The bench of judicial member Rajeshwara Rao Vittanala and technical member Ravikumar Duraisamyapproved a one-time settlement (OTS) as agreed to by Kamineni Steel & Power, a Hyderabad-based corporate debtor, as part of a resolution plan cleared by a group of creditors with 66.67 per cent voting power.
Speaking to Business Standard on the verdict, V K Sajith, an advocate for Indian Bank that had backed the resolution plan, with four other lenders, said the bench had gone beyond only the interests of corporate debtor and corporate creditors, as the plan involved possible rehabilitation of 450 workers.
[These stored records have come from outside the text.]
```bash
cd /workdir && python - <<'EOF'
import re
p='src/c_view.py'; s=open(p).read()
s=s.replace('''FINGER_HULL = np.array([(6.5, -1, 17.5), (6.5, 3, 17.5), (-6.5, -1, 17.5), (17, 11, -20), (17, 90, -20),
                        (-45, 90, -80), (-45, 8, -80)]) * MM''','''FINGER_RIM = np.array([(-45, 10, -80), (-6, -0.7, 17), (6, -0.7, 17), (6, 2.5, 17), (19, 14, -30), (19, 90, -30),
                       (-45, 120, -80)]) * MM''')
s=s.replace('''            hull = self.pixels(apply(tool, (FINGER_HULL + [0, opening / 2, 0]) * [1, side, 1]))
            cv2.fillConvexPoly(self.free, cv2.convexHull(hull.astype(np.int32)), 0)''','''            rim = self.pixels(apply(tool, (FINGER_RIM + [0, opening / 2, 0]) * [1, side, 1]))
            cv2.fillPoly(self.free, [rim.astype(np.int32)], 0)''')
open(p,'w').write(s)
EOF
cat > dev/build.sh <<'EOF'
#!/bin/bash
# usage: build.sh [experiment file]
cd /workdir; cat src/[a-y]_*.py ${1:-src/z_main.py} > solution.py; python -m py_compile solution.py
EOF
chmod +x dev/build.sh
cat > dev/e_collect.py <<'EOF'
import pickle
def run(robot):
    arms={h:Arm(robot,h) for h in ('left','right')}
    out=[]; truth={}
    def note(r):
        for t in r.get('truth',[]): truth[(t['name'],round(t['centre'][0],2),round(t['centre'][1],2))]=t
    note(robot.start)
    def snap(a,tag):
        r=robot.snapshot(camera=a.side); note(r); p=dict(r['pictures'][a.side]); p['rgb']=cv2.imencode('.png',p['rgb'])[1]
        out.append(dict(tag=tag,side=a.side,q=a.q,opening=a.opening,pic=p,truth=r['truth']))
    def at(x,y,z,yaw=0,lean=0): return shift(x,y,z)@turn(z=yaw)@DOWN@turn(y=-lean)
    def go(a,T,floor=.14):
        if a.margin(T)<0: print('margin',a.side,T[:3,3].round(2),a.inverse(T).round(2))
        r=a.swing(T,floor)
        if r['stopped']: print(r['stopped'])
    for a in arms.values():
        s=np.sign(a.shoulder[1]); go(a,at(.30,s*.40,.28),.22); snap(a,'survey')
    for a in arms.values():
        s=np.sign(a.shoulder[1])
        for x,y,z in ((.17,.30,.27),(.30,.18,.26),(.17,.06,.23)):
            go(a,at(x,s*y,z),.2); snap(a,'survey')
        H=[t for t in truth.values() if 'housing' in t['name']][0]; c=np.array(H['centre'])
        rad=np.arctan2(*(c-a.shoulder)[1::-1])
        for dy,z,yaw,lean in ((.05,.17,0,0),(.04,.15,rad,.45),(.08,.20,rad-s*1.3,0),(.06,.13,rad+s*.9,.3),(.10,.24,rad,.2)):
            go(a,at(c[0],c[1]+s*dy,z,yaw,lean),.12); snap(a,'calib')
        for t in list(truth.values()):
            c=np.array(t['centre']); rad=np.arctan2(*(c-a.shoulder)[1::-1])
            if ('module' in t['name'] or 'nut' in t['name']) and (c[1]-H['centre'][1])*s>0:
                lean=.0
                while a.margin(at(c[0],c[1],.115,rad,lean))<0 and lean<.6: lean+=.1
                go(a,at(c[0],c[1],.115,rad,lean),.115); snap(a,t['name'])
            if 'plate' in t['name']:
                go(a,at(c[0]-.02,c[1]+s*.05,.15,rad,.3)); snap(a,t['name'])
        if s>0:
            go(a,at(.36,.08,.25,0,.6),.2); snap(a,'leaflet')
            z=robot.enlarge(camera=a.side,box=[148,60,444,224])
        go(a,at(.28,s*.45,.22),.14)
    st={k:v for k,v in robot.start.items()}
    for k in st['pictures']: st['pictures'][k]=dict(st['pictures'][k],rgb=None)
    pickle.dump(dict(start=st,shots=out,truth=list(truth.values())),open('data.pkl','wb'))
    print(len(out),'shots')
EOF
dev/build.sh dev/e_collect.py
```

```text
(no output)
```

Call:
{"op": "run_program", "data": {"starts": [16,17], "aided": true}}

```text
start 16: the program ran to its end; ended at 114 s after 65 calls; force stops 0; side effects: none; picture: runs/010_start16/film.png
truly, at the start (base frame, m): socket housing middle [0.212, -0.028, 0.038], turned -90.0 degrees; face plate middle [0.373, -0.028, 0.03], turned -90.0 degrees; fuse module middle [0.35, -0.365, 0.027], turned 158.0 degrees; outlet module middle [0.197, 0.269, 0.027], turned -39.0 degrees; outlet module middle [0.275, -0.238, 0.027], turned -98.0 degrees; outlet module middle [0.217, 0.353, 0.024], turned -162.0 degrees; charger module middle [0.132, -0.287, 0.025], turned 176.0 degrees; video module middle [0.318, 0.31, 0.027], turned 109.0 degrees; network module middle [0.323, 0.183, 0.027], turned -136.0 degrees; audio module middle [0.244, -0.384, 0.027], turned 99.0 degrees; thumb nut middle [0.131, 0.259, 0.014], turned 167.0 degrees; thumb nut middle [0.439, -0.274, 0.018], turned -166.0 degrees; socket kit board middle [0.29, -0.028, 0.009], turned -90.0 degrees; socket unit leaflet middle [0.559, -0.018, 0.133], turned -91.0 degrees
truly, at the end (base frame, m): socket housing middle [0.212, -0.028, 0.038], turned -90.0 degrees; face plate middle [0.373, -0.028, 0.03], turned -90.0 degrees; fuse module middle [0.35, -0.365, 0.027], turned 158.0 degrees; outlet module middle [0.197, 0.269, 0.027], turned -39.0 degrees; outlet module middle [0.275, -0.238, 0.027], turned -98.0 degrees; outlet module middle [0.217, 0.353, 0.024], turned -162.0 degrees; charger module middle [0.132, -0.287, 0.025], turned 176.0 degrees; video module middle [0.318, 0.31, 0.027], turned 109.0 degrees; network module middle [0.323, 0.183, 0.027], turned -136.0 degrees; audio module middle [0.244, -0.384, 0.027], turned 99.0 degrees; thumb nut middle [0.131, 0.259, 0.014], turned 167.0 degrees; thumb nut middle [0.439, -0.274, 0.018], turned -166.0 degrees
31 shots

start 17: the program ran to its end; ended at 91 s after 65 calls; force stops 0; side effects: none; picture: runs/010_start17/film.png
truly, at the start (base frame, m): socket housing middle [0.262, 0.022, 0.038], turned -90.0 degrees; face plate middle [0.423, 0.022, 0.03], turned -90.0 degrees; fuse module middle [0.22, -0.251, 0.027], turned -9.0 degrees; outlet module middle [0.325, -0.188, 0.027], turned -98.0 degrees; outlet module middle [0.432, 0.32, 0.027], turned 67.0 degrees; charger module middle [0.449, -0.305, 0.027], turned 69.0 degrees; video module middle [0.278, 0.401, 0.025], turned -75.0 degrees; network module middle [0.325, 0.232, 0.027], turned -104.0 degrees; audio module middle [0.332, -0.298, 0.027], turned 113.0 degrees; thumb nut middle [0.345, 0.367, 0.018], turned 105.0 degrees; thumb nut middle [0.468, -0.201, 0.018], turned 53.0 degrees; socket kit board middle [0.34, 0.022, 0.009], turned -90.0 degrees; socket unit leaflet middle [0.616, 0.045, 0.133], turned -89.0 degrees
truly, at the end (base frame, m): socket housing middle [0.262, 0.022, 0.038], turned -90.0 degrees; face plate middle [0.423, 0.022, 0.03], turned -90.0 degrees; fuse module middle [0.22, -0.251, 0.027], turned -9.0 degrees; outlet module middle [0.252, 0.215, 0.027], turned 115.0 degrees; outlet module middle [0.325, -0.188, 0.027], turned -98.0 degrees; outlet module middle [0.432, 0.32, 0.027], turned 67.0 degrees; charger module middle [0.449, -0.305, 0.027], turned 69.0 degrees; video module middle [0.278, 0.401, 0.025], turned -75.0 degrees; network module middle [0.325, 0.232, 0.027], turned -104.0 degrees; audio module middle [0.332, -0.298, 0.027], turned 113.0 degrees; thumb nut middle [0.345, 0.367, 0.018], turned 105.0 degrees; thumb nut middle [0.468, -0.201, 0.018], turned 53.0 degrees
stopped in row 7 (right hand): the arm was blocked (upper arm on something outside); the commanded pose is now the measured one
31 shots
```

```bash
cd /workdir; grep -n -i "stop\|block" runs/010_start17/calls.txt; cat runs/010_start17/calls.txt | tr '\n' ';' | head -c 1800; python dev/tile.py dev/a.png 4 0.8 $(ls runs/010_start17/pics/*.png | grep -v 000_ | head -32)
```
Indian Overseas Bank, Central Bank of India and Bank of Maharashtra, with a combined 29.12 percent voting power, had resisted the resolution plan, citing the 75 per cent vote share
The bench rejected this. “The dissenting bankers appear to have been guided by 75 per cent as prescribed under Section 30(4), rather than any policy or Reserve Bank of India
(RBI) guidelines in that regard. Section 30(4) merely states that the Resolution Plan may be approved by a vote not less than 75 per cent of voting share of the financial creditors. It did not say whether such percentage is out of the total voting share of the financial creditors or those present during meetings of the respective COC (committee of creditors) of financial creditors. Since the IBC is a new Code and still evolving, the above percentage has to be read with various circulars issued by RBI, regulator for the banking sector,” the bench said in a 100-page judgement.
The registry was told to send a copy of the order to the RBI
governor. The bench approved the OTS presented by the Resolution Professional, based on the consent of five financial institutions —Indian Bank, JM Financial Asset Reconstruction Company, Allahabad Bank, Andhra Bank and Oriental Bank of Commerce.
Kamineni had shut down the operations of its plant in Nalgonda district of Telangana, owing to financial and other difficulties. Noting its willingness to implement the resolution plan, the NCLT
bench observed a recommencing of operations would increase manufacturing activity in the area and save the livelihood of around 450 workers and their kin. The bench relied on RBI
guidelines pertaining to the mechanism of a Joint Lenders Forum to uphold the resolution process endorsed by the five corporate creditors. According to RBI’s guidelines, if 60 per cent of the creditors by value and 50 per cent by number approve a plan, this will bind the other lenders.
“Considering the RBI
circular, though 75 per cent of the lenders in value did not approve the revised OTS Scheme, considering the entire issue in its totality i.e revival of a relatively new company, started with an investment of Rs 1,400 crore, to renew employment opportunities both direct and indirect, contribution to state and central exchequer, to GDP, etc, (we) approve the Revised OTS, since a majority of the lenders, also being public sector banks, and even a private sector ARC (asset reconstruction company) have approved,” the bench said.